Digital Research was first choice by IBM to make the OS (CP/M being king of the OSes back then; many of the small indie computer makers were building with the Z80 chip; even the Apple II had CP/M available via a Z80 emulator card), but the IBM guys were late for the meeting, and the head of DR decided to go sailboarding.
Digital Research's 86-chip version of CP/M went nowhere. DOS, built by MS, and at least until v 5.0 still included (ahem) some CP/M interrupt code, was available to IBM as the official OS, but was also made available as a generic and standardized OS for the numerous indie makers.
The software side won. IBM didn't figure out until it was too late that it wasn't in control of its own destiny. OS/2 was a response, and didn't work out too well. Apple avoided the MS trap like the plague, and survived pretty nicely by controlling its own OS and hardware design. A short-lived move to license the OS to not-very-independent hardware makers (they were required to use the PM 7200 motherboard, if memory serves) was intended to expand market share.

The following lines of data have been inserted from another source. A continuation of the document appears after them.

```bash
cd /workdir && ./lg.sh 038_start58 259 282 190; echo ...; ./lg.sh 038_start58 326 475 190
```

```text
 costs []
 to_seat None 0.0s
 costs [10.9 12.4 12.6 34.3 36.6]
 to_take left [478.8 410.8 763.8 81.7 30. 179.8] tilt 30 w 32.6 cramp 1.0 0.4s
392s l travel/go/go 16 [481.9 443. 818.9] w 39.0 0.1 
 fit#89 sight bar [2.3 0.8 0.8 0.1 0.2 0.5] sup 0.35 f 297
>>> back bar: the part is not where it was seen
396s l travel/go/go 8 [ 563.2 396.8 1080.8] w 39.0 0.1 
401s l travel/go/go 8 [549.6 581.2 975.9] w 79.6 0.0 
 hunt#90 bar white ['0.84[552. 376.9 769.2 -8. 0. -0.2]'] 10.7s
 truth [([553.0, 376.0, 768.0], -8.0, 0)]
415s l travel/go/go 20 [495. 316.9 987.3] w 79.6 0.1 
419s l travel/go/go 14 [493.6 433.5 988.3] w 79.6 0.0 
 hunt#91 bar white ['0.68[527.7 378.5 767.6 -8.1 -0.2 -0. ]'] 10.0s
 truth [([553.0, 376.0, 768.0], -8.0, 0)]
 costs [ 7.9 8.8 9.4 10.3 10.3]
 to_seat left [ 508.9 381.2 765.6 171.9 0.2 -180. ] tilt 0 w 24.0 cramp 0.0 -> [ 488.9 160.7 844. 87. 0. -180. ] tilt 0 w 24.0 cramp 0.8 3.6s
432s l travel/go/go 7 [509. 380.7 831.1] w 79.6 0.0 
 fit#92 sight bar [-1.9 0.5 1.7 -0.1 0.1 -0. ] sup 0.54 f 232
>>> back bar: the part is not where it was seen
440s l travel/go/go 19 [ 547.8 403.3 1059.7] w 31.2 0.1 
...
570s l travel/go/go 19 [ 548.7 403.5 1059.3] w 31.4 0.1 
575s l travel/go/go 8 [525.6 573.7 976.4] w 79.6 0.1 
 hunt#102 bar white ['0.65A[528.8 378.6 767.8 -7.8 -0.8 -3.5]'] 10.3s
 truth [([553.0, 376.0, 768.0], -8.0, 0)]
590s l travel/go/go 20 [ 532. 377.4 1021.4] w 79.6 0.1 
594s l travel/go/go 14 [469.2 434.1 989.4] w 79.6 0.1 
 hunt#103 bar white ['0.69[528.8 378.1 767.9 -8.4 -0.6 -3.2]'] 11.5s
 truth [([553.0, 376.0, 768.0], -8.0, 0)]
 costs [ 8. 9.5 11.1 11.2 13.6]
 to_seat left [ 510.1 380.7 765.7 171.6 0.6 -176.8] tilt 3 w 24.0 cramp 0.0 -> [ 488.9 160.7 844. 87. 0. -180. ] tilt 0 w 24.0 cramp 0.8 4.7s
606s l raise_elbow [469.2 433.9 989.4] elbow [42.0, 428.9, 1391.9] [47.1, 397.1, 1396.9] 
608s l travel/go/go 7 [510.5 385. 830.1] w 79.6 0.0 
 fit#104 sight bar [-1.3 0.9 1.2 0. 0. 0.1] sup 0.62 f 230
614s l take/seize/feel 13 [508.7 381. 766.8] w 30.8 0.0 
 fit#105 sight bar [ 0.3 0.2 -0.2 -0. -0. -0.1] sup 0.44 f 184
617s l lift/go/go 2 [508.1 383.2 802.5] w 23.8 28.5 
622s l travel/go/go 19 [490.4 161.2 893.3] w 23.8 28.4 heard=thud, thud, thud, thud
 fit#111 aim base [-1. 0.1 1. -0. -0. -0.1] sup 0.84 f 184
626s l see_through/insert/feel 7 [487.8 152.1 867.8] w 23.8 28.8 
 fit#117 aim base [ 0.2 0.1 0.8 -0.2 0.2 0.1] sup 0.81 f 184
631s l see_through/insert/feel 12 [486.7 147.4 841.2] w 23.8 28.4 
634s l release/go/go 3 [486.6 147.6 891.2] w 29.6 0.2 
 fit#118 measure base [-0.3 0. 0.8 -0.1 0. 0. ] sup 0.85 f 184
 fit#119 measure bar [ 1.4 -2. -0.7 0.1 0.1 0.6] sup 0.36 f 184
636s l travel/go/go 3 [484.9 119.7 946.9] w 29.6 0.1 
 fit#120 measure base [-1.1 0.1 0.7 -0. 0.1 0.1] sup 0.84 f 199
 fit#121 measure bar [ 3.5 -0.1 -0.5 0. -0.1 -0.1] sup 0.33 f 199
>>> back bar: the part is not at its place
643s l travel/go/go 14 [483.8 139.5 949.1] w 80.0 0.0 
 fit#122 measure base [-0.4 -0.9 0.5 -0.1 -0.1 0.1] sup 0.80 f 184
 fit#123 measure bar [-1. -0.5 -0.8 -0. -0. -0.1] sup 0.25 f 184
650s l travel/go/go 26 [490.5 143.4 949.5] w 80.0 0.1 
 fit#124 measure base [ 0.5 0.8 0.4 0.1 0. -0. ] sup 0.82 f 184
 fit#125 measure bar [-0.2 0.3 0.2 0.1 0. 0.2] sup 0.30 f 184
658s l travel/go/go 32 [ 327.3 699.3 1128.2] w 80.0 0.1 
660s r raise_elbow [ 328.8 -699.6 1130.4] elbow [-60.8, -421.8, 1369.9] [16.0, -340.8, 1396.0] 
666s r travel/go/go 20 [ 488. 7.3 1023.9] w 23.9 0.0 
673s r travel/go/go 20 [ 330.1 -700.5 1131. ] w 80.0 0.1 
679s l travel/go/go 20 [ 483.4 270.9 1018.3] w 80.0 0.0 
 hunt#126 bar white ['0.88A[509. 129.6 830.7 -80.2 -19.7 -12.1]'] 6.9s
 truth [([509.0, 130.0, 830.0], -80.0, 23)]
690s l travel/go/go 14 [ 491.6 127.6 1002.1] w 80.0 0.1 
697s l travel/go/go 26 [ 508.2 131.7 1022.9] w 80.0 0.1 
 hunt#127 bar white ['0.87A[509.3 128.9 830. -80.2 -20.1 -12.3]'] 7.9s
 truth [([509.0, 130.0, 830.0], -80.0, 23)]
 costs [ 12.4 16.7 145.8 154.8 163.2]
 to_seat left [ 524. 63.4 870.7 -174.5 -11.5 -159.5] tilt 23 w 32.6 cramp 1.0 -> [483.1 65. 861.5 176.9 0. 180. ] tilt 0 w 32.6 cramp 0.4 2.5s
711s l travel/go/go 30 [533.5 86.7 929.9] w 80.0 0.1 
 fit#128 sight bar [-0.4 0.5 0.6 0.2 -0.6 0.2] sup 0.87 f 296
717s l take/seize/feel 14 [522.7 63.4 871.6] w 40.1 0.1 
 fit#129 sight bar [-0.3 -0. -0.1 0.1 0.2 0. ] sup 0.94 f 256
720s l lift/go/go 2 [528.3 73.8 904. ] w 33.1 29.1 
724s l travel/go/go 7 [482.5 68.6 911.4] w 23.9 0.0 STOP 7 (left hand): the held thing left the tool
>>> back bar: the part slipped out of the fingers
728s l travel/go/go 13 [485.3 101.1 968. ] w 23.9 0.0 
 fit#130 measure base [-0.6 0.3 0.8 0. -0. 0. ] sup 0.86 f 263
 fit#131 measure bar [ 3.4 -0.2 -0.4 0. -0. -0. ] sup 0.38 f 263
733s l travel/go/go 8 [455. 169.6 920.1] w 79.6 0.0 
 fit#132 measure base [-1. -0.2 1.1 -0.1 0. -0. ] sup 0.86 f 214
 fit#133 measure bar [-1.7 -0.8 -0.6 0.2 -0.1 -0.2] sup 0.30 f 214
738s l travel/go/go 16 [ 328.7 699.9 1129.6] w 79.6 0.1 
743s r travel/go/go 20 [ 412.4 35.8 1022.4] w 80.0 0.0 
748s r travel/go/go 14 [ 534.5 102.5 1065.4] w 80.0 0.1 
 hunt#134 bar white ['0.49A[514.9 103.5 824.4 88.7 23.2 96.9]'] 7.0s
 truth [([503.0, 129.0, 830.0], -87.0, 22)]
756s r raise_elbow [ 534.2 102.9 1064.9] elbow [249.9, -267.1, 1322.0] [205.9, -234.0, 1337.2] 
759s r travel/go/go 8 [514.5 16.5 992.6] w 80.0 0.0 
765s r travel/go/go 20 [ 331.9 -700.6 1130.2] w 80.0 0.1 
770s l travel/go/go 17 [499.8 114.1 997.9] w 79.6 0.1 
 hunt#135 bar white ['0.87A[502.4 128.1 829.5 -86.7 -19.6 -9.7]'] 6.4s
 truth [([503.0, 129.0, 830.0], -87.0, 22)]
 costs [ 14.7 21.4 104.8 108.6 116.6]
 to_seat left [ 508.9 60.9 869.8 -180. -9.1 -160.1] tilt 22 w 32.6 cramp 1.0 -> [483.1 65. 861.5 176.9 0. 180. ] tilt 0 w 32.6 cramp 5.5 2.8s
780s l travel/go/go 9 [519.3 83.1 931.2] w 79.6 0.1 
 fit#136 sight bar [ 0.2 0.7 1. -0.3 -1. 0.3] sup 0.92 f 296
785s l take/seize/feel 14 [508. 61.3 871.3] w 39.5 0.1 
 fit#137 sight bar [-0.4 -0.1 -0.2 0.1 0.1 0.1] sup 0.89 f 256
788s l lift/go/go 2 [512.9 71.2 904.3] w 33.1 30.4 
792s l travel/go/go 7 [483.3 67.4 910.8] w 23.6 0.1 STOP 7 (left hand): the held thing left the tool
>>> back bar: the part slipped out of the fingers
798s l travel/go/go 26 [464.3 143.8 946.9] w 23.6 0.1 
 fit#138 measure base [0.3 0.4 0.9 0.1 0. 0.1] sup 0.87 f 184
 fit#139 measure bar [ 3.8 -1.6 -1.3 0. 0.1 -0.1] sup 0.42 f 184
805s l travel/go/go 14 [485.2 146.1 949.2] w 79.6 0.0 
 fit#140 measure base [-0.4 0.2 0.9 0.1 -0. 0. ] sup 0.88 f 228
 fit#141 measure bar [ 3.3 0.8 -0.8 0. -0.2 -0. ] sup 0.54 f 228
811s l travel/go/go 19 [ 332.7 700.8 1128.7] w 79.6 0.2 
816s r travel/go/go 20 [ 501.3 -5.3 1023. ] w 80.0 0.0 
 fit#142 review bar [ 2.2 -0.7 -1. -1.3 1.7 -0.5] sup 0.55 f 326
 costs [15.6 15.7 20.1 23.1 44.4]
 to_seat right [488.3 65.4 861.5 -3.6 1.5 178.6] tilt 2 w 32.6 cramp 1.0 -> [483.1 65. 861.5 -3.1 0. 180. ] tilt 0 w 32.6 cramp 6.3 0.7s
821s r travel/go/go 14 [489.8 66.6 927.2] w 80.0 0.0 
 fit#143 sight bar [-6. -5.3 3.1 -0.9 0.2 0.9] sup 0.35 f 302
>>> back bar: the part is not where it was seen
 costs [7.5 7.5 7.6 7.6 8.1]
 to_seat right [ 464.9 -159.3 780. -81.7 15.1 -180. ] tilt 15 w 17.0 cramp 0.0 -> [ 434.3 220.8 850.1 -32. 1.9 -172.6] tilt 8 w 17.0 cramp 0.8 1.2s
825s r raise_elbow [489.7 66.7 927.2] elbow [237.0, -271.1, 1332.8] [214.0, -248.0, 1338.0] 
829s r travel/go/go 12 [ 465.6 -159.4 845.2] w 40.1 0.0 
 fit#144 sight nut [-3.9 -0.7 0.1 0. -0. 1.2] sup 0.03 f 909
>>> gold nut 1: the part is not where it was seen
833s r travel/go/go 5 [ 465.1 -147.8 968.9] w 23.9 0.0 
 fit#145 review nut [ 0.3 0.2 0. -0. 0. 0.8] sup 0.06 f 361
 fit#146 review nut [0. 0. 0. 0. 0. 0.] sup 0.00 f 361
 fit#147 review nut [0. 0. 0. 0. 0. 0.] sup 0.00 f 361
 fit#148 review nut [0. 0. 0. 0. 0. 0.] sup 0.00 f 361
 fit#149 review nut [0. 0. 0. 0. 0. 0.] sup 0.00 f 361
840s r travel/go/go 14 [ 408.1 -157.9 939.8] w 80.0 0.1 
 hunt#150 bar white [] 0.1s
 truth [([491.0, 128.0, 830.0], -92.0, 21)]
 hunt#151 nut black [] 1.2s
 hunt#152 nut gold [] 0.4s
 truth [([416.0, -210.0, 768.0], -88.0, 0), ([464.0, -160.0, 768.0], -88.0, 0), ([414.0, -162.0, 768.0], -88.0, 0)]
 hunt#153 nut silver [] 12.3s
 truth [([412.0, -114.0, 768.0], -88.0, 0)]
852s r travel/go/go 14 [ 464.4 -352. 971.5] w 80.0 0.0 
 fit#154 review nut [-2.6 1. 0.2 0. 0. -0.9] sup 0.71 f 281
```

Jobs was brought back, and eliminated that licensing.
Apple has tried to ride the UNIX wave, just as it rode the Internet wave (particularly the broadband). Apple's product lines are going to proliferate again -- this is more a feeling than based on anything -- probably by the end of 2005. And it will be a surprise, whatever it is.
But getting back to this diversification of the chips... Steve Jobs basically blackmailed Adobe years ago, announcing that his dissatisfaction with the secrecy (Adobe's proprietary software, which everyone liked, but was played close to the vest) had led Apple to develop its own scalable font technology, TrueType. Warnock (John?), founder of Adobe, next stood up and condemned what Jobs said as "garbage and mumbo-jumbo", but then announced that Adobe would open up.
I view this as a shrewd move by Jobs, and this is coming from someone who really, really doesn't like the man. Apple will be seen as an OS development company, and the licensing deal which involved hardware won't recur, but the ultimate goal will be revived.
And IBM will have a fire built under it. If it comes up with improvements, Apple will stick with a "classic" product line, probably including the higher-end stuff. The Intel-based family will be built by Apple, and other makers may come over to offer their own lines. I'd expect that it will take the form of platforms that are designed for multiple OS support.
Translated: "We are yet again using our monopoly to push our inferior products."
Sorry, SharePoint cannot technologically compete on any level as an enterprise search engine against the Google Search Appliance. It'll even index your SharePoint.